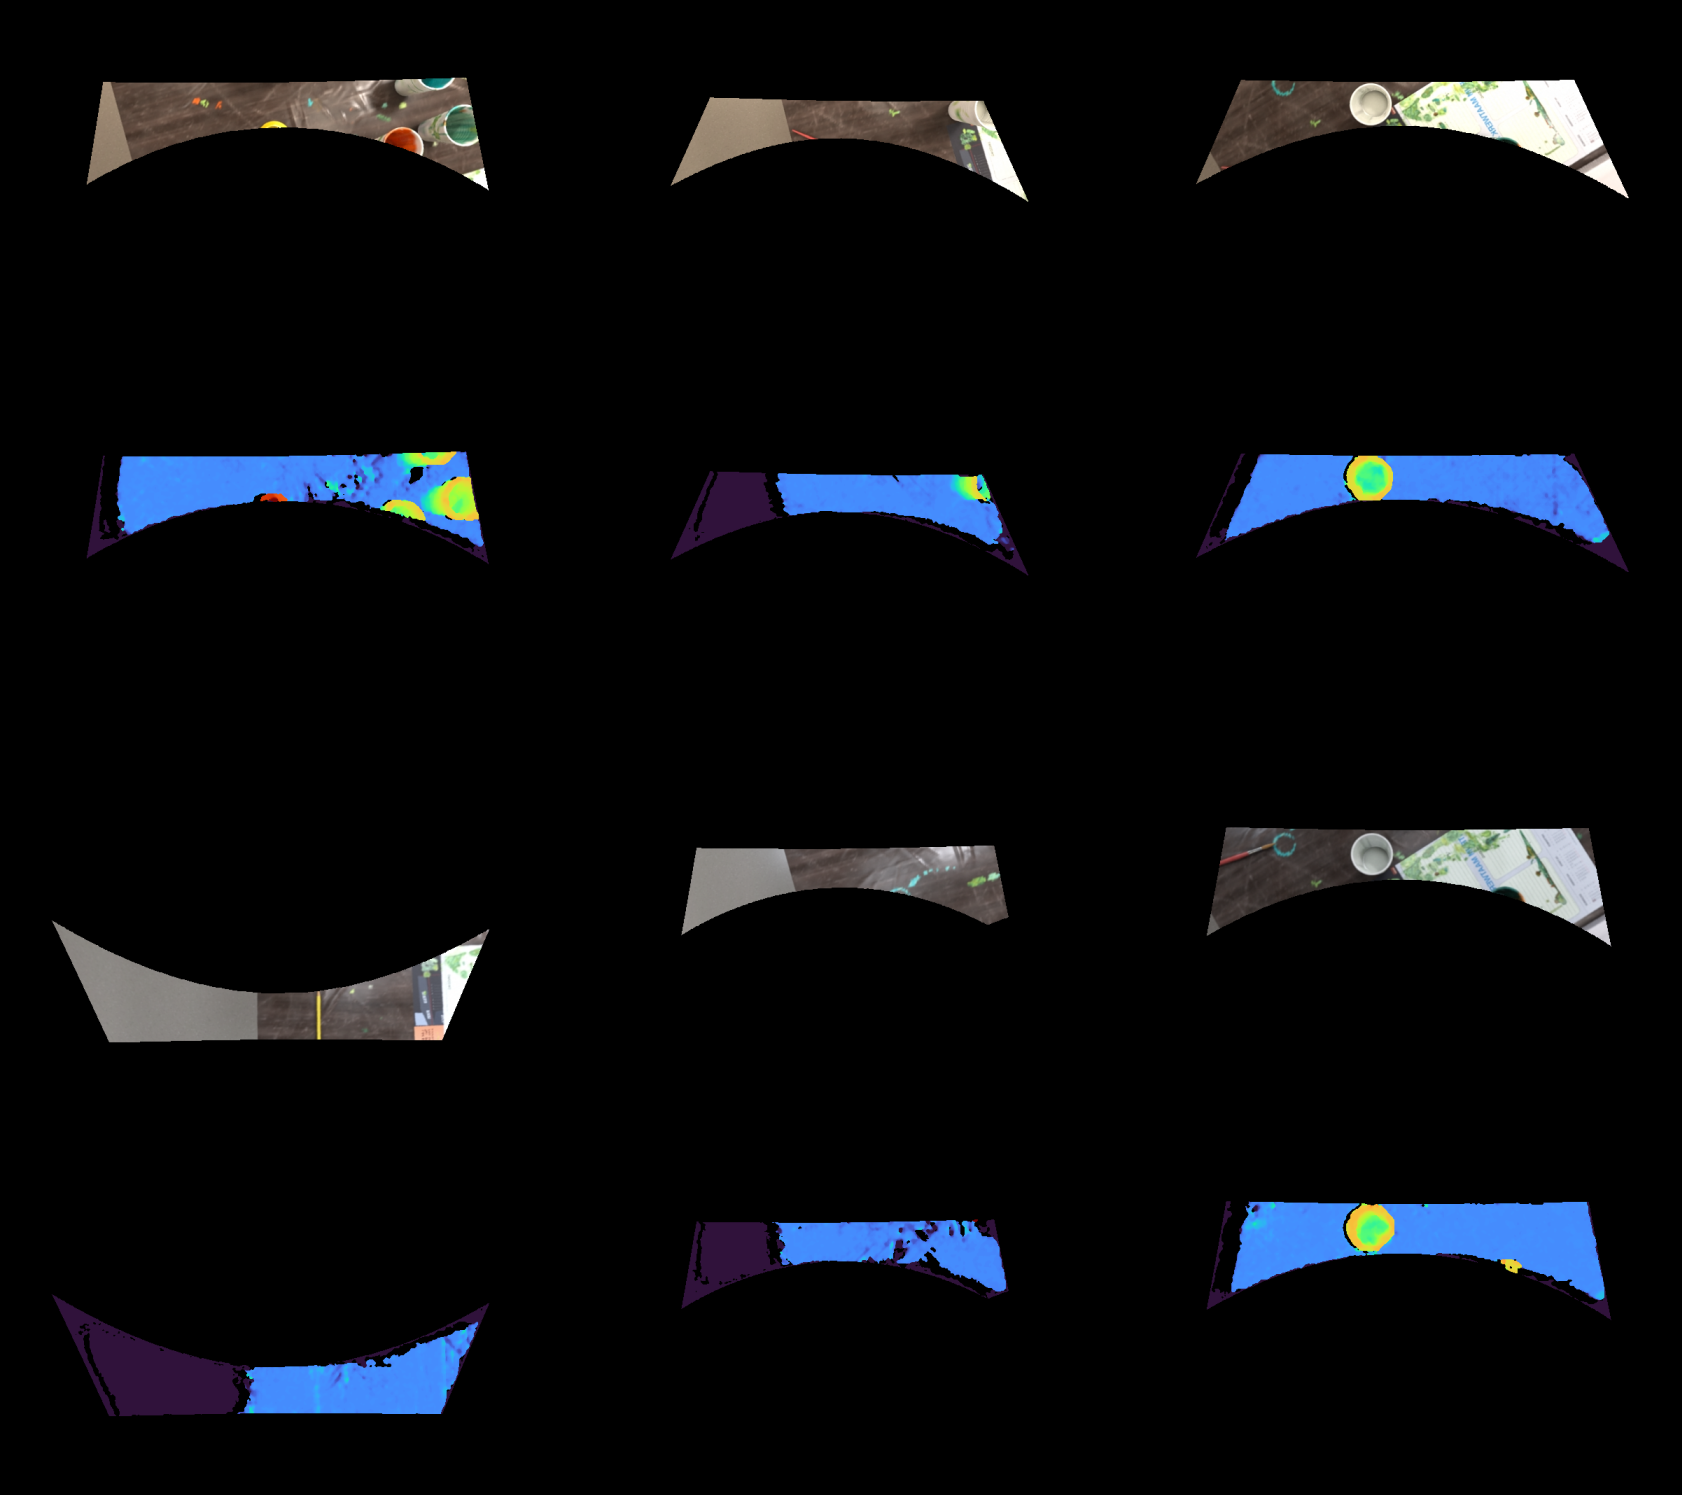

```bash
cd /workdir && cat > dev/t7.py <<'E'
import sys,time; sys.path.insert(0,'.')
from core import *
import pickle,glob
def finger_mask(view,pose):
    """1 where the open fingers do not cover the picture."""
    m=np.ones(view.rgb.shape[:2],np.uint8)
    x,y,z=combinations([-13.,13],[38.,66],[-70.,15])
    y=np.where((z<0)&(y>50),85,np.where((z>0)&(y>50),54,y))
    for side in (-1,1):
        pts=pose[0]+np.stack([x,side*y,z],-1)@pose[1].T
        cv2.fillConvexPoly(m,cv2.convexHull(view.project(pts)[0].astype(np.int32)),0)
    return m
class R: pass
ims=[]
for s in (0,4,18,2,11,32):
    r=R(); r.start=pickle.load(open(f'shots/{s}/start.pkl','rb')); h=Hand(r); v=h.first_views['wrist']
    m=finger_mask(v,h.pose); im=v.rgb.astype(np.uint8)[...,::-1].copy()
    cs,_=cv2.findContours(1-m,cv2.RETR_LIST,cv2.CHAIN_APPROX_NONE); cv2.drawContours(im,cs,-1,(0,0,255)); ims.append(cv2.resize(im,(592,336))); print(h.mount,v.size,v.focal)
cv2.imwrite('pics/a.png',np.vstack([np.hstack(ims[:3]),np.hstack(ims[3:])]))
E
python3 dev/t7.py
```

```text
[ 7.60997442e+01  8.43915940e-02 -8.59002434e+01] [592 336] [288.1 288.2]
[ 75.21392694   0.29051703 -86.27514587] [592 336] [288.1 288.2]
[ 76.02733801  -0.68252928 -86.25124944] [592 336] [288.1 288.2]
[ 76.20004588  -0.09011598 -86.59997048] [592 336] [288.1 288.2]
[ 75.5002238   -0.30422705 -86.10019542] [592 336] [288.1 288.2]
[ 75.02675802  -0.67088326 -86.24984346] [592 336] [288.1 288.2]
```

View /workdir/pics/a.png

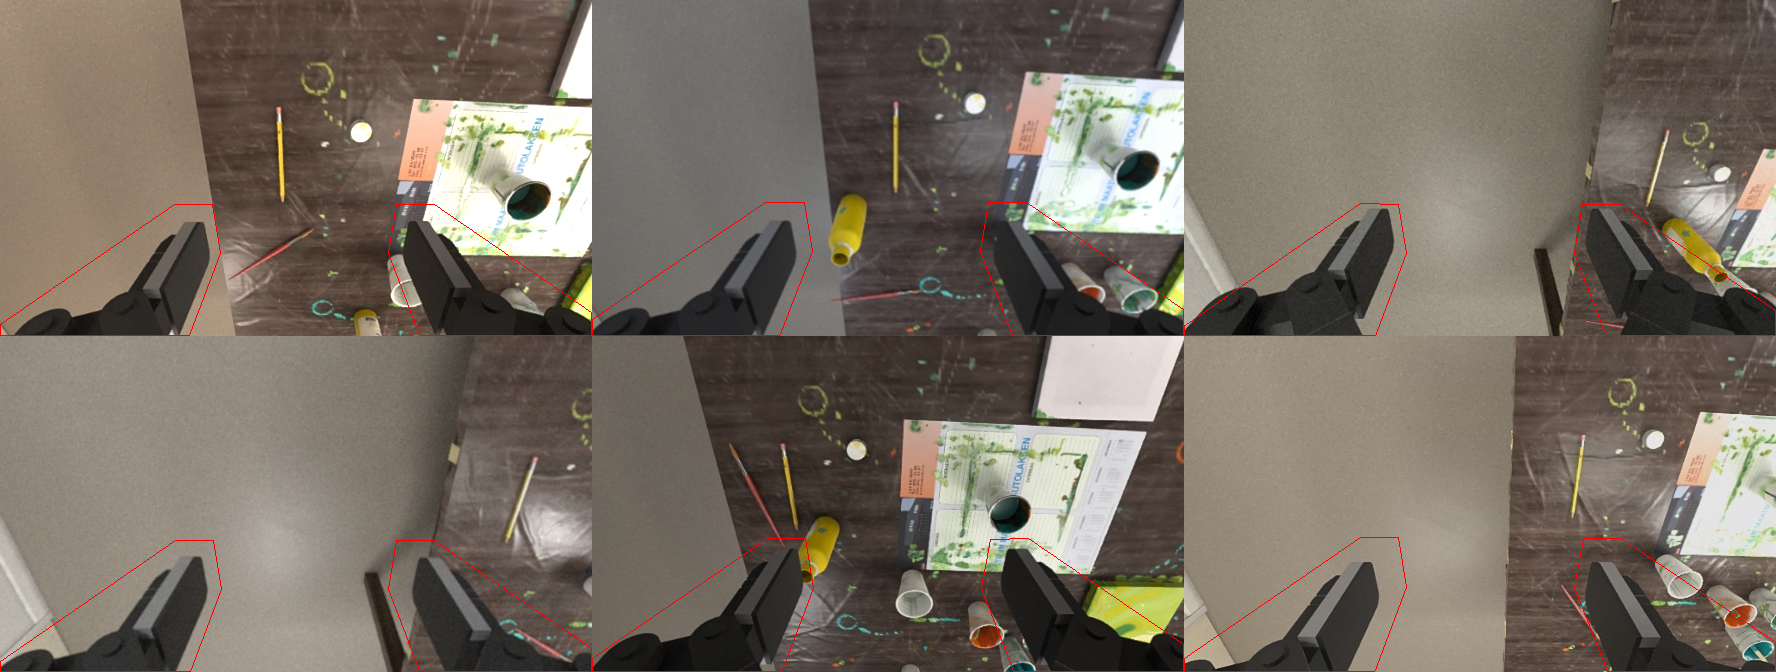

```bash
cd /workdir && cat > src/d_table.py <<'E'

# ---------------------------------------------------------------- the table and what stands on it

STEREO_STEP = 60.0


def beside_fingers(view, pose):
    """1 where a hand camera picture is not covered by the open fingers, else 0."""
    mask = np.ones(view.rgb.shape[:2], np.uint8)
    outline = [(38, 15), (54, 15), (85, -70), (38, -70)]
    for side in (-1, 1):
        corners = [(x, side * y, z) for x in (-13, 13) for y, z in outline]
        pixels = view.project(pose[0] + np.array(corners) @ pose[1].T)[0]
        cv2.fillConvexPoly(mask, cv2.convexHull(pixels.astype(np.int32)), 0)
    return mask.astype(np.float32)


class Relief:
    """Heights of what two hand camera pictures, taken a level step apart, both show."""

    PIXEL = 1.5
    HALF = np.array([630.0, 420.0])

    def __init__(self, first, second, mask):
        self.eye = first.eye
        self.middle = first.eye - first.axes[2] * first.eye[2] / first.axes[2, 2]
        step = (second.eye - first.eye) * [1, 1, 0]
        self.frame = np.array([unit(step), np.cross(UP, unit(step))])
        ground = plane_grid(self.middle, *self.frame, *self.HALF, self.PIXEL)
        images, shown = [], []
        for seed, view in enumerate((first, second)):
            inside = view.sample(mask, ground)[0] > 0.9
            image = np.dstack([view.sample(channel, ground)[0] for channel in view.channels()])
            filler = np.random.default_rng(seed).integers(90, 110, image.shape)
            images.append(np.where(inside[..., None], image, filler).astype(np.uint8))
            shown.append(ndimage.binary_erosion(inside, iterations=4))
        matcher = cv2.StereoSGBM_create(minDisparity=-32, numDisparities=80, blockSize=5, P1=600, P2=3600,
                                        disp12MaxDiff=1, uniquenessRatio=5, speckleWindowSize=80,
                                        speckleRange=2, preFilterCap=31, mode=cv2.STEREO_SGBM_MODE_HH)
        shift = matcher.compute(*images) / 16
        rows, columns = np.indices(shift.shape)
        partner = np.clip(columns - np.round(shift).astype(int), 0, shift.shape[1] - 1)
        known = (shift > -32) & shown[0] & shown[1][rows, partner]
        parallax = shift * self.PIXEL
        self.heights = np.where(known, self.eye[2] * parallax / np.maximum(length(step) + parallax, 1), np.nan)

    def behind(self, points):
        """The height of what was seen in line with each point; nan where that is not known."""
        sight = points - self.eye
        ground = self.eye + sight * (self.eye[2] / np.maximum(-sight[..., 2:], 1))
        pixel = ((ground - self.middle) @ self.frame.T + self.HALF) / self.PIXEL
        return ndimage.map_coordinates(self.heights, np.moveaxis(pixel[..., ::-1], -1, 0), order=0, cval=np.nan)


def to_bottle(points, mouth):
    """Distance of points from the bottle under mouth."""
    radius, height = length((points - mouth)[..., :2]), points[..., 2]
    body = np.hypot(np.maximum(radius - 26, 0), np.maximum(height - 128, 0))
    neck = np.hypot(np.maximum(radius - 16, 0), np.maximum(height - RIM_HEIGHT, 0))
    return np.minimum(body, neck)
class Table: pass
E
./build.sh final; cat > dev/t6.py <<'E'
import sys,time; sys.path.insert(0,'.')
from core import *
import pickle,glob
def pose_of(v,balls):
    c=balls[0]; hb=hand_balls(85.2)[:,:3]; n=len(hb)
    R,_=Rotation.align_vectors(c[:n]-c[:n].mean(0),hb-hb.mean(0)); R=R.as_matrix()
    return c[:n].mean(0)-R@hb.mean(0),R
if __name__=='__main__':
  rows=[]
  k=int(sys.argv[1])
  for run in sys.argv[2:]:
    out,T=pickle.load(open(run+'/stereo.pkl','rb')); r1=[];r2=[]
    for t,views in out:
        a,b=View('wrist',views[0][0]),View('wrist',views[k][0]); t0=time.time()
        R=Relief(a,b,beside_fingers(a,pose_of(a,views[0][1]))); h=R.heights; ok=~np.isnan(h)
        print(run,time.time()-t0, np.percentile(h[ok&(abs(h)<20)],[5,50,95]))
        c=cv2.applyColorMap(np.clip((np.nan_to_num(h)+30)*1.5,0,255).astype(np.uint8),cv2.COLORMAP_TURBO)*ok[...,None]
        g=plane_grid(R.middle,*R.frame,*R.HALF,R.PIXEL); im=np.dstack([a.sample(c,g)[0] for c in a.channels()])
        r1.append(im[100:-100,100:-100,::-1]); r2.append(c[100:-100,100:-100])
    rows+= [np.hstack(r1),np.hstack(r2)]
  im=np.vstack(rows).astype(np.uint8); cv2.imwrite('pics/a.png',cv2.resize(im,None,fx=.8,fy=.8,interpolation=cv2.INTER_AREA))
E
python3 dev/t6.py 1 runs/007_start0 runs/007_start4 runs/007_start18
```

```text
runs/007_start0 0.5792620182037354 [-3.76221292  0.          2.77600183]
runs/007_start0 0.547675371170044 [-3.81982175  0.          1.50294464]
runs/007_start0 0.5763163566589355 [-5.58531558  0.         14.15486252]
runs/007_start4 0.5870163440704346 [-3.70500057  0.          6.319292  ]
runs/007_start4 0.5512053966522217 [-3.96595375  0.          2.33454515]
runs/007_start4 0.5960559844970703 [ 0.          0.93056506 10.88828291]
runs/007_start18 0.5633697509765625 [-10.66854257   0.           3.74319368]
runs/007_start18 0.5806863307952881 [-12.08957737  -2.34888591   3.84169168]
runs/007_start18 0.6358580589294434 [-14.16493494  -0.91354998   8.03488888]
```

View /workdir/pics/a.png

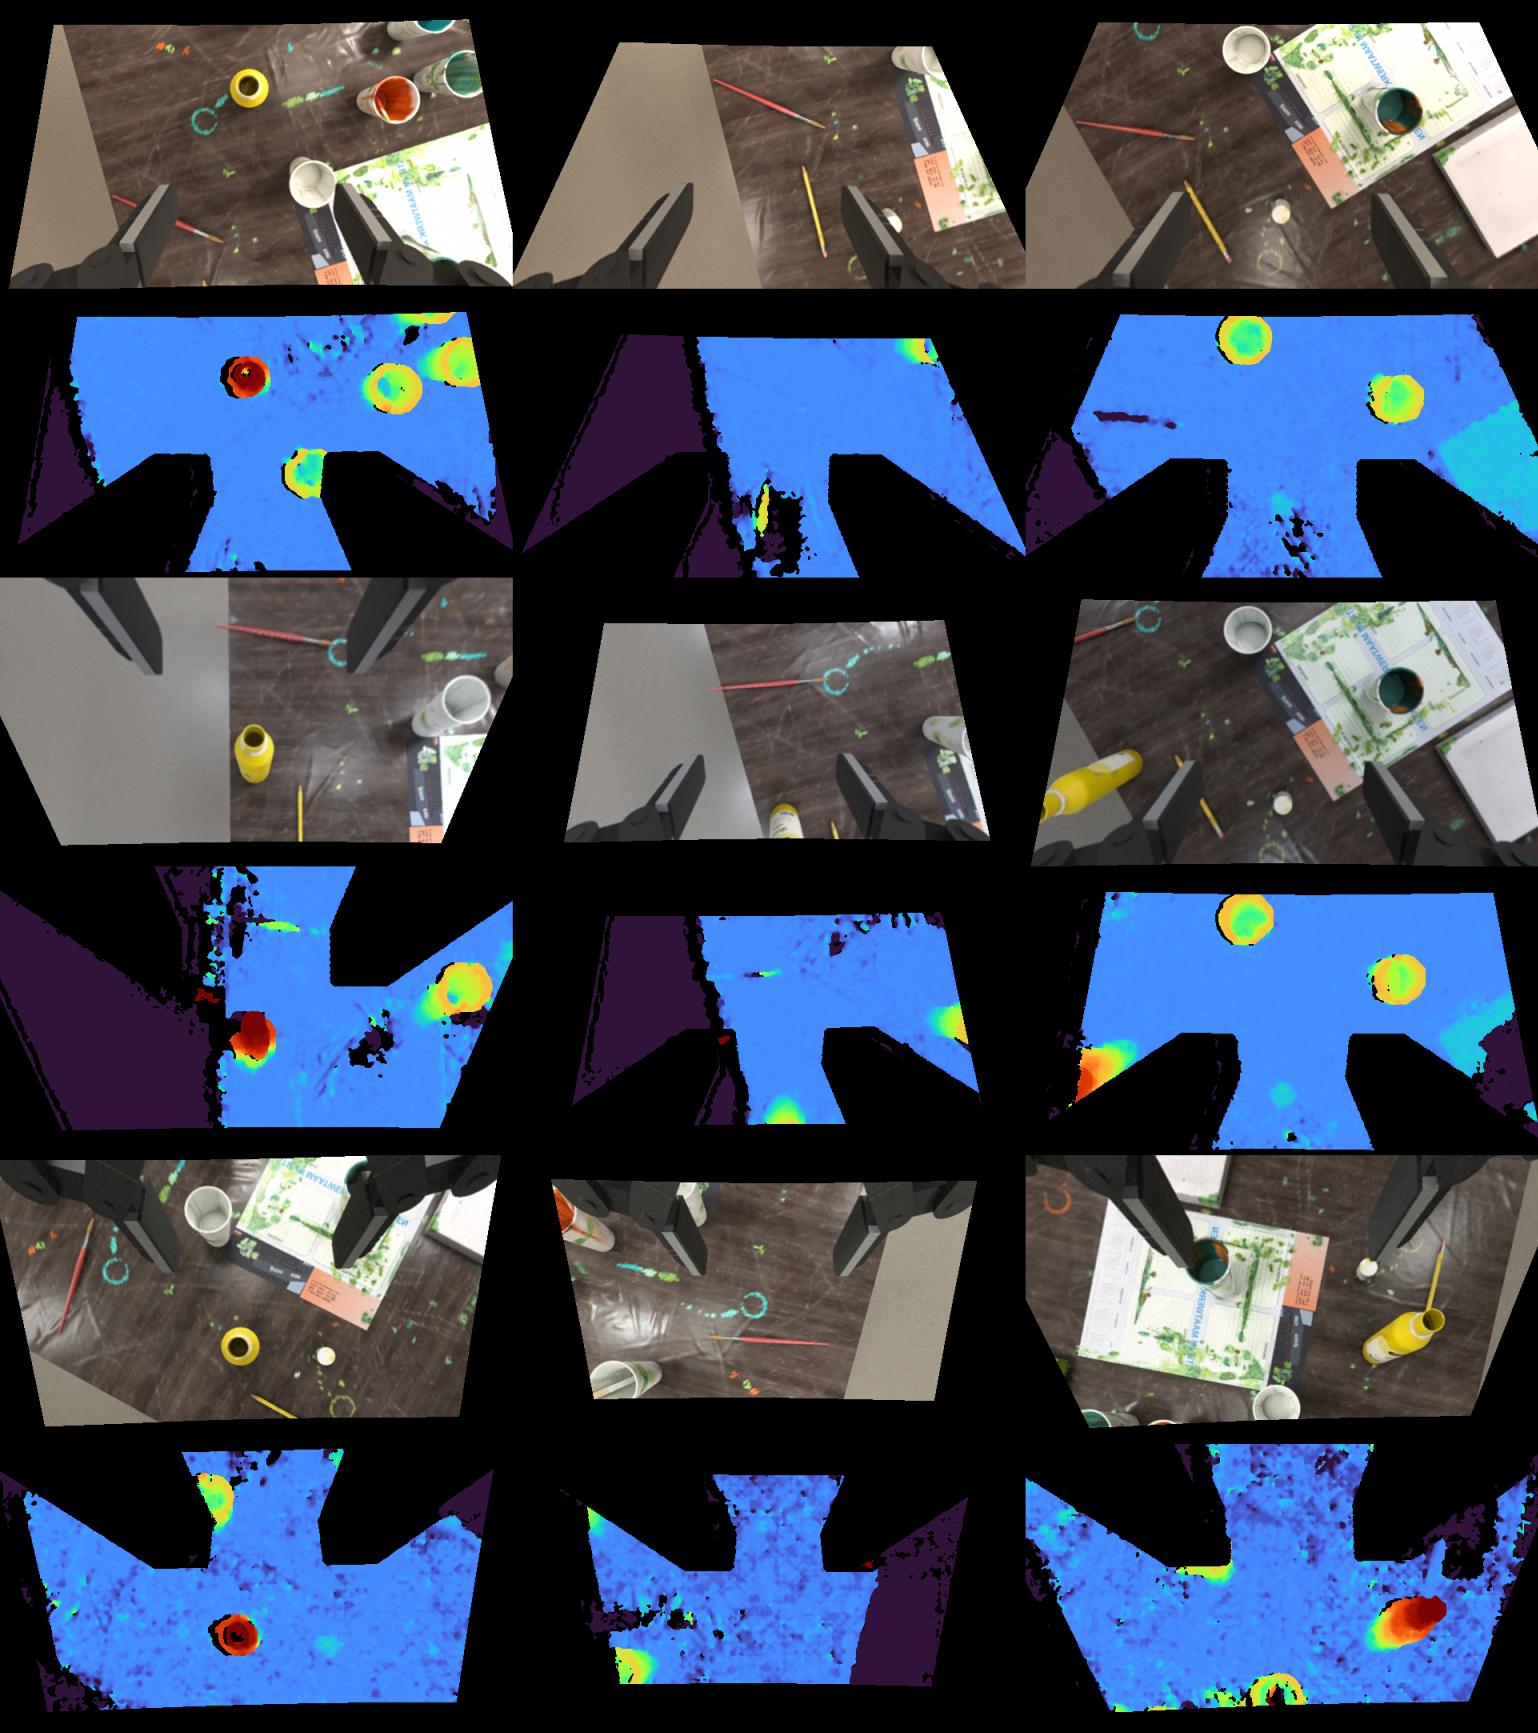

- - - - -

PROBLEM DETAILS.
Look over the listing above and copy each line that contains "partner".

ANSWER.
        partner = np.clip(columns - np.round(shift).astype(int), 0, shift.shape[1] - 1)
        known = (shift > -32) & shown[0] & shown[1][rows, partner]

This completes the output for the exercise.